The company also applied automation to other operational areas, including automated box cutting, customized packaging, extended conveyors, and autobagging equipment.
This automation enabled a 25% increase in outbound load density thanks to right-sized boxes that decreased empty space. To implement its new automation technology, the company needed an interface between the automated systems, human operators, and that’s where the WES came into play.
The new system also reduced order fulfillment lead times from 8 days down to 2 days and increased picking rates. If only such improvements were consistently achieved, I will comment.
I will also note here that there are two main types of orchestration, the higher type at a supply chain level, as defined by Gartner and Deloitte at the beginning of this report, and then micro-orchestration of order fulfillment activities on the DC floor.

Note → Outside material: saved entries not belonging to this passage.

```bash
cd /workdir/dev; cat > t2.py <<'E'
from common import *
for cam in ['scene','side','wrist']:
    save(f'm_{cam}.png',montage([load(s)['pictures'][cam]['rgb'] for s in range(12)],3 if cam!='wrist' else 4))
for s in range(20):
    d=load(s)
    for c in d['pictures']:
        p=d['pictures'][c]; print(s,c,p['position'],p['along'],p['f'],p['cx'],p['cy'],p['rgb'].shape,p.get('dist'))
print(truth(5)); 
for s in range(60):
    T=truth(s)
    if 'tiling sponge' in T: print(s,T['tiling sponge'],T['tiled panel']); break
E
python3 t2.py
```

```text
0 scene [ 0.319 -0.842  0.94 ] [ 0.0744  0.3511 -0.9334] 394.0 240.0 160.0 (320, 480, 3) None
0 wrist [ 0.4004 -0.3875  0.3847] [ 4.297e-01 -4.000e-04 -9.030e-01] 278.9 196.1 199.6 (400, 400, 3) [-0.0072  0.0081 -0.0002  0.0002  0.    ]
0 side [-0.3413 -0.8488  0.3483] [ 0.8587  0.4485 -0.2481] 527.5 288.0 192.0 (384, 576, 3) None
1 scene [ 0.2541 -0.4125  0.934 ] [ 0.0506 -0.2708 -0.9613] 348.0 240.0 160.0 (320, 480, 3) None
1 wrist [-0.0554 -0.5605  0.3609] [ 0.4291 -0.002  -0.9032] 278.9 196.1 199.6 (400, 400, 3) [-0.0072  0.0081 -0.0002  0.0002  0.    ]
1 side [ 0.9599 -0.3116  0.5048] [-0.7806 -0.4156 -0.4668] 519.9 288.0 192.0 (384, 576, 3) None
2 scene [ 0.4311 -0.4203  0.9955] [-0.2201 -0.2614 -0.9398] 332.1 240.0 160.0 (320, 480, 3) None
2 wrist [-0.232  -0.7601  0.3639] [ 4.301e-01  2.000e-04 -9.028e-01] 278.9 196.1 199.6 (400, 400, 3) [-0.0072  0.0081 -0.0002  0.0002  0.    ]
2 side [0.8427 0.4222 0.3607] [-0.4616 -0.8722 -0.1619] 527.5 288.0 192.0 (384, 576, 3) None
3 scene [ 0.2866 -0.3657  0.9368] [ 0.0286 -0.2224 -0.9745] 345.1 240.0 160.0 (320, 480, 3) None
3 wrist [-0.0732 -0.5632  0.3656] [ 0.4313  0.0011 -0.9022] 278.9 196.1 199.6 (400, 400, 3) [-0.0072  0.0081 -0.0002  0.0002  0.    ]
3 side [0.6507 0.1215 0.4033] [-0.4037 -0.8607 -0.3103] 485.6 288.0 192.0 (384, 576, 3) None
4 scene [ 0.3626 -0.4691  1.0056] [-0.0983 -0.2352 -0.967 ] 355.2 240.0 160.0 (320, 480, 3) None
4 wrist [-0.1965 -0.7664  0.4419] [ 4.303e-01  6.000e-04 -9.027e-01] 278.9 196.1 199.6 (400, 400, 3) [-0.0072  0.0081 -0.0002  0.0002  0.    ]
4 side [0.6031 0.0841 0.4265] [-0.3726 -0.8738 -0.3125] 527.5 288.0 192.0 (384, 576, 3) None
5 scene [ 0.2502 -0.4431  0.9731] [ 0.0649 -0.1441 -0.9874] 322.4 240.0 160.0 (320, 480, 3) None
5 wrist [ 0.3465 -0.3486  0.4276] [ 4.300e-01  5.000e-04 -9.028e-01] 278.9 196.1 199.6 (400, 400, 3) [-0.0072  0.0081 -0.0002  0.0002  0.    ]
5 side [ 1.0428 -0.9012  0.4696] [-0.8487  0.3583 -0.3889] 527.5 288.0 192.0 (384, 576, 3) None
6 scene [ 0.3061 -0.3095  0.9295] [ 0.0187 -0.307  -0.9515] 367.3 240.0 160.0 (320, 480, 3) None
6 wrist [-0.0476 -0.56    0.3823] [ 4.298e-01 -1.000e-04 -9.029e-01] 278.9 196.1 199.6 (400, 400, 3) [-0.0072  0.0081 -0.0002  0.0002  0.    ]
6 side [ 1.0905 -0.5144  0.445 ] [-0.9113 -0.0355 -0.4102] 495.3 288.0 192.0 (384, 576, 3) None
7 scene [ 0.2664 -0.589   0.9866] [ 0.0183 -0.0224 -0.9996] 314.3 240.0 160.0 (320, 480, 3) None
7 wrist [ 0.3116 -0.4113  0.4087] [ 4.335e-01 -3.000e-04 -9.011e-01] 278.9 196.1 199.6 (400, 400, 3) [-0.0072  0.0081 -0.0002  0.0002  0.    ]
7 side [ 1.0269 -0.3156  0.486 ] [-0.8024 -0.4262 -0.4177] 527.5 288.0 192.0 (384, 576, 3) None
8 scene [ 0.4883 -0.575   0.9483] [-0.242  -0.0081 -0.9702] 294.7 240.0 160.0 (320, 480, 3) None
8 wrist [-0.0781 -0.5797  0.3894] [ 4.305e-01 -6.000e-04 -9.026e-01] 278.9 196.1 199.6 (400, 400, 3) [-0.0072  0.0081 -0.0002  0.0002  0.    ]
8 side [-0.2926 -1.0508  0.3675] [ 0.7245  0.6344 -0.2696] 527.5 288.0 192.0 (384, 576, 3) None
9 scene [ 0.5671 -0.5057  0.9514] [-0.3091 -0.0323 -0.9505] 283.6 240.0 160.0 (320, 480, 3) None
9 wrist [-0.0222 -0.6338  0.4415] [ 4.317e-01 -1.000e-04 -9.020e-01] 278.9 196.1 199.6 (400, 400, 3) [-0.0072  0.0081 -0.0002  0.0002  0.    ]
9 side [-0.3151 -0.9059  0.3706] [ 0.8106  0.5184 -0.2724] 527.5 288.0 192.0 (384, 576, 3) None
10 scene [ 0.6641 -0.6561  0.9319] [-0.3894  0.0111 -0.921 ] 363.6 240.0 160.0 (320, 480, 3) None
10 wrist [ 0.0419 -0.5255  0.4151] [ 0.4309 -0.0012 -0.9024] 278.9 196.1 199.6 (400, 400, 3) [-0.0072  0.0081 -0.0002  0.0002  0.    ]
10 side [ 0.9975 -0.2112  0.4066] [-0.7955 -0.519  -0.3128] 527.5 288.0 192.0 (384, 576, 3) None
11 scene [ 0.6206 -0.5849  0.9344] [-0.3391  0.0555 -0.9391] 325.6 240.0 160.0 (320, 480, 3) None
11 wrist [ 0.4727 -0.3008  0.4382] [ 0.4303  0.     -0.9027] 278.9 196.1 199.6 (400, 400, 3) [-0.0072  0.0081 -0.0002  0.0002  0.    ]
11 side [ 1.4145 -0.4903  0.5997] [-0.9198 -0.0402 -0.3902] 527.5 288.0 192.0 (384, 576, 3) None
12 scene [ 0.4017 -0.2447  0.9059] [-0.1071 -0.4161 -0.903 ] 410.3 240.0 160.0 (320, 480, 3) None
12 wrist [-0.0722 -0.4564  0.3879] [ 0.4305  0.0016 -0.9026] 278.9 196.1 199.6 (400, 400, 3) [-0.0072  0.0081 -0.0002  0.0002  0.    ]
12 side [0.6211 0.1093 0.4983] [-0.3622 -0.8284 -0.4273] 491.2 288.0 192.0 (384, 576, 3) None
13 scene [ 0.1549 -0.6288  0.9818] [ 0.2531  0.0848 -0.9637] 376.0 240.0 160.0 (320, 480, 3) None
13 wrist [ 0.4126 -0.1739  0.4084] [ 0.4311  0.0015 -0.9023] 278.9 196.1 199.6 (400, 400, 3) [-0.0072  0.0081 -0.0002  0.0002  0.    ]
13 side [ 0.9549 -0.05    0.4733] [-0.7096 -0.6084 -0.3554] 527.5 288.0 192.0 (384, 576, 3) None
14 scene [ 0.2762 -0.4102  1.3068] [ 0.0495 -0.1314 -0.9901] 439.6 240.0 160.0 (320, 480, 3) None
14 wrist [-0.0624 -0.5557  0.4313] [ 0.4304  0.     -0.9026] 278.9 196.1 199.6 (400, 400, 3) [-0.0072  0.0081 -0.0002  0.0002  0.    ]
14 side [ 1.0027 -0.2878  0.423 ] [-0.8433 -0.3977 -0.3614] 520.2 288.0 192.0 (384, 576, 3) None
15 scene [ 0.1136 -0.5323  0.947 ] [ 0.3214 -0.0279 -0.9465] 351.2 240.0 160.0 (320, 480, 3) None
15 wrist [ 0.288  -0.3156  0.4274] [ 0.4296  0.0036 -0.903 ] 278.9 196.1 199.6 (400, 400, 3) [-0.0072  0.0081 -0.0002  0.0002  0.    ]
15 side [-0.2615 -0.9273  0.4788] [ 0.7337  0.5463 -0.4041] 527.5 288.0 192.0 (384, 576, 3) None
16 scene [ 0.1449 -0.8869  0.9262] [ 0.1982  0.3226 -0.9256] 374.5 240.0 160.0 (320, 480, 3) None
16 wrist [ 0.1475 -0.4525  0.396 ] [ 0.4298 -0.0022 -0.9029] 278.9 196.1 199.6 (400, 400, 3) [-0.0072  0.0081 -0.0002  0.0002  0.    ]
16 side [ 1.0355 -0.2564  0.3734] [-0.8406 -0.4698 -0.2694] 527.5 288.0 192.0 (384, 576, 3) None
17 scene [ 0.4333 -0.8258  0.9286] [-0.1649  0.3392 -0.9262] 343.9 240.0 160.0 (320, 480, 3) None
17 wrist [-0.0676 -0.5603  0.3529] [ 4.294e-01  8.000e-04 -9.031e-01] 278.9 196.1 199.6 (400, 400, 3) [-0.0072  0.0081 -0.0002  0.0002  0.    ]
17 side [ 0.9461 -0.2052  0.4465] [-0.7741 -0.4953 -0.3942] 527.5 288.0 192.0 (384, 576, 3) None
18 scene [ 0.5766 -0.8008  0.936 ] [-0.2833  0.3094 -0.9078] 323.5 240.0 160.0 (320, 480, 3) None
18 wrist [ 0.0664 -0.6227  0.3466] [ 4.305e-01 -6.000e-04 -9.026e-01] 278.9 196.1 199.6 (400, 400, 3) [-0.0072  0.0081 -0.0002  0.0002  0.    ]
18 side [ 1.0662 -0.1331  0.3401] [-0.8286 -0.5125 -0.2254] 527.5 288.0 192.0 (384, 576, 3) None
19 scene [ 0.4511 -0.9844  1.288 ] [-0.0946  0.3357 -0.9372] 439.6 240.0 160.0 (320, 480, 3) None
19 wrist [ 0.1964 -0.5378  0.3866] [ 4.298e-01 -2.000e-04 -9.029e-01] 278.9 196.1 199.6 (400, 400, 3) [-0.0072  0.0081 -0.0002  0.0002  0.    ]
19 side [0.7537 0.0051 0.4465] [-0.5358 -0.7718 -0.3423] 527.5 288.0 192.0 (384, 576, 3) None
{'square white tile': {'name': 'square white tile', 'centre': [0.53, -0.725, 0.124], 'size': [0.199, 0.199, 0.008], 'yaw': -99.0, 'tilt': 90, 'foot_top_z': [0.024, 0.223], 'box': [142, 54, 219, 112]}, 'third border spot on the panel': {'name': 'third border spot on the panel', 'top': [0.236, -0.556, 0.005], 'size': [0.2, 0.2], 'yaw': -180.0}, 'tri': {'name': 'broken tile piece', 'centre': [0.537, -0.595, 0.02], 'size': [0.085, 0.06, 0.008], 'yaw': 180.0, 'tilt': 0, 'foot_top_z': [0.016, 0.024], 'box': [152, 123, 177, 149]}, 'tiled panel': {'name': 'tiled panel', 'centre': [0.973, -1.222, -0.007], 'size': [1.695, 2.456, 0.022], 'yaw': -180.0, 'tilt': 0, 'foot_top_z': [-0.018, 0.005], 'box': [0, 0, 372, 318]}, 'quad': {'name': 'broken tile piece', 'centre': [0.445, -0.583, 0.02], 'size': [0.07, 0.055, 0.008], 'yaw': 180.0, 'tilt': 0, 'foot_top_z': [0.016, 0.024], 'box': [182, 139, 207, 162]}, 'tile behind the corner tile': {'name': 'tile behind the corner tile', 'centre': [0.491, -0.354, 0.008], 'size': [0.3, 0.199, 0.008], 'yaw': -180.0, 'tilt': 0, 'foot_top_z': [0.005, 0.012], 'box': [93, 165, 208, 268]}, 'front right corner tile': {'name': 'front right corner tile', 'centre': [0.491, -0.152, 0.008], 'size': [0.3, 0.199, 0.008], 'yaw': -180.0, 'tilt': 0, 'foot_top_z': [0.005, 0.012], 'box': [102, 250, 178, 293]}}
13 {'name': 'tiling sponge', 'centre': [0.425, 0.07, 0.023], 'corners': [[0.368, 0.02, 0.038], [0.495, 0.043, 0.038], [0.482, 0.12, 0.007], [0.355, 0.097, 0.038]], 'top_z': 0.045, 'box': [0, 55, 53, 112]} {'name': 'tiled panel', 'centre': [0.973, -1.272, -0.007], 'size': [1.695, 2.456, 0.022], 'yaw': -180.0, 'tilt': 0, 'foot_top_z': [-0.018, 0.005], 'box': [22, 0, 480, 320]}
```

You can have either one without the other.
The report includes a large number of charts based on survey data. That includes the one below, which shows what strategies companies are taking to improve their performance. That list is topped by digital transformation and then talent management. (Note again as last week the fuzziness is in the original graphic.):

Source: MHI Report
In the report’s conclusion, Deloitte notes that “as AI technologies improve, seamless E2E orchestration could become a reality for leading supply chains. Given AI’s current capabilities and promising trajectory, it’s easy to imagine a not-too-distant future when AI agents can autonomously handle core E2E processes—from demand forecasting to carrier management—with humans only intervening to tackle critical exceptions or high-touch processes.”
For better or worse, that is almost certainly true.
The full report is available at the MHI.org web site.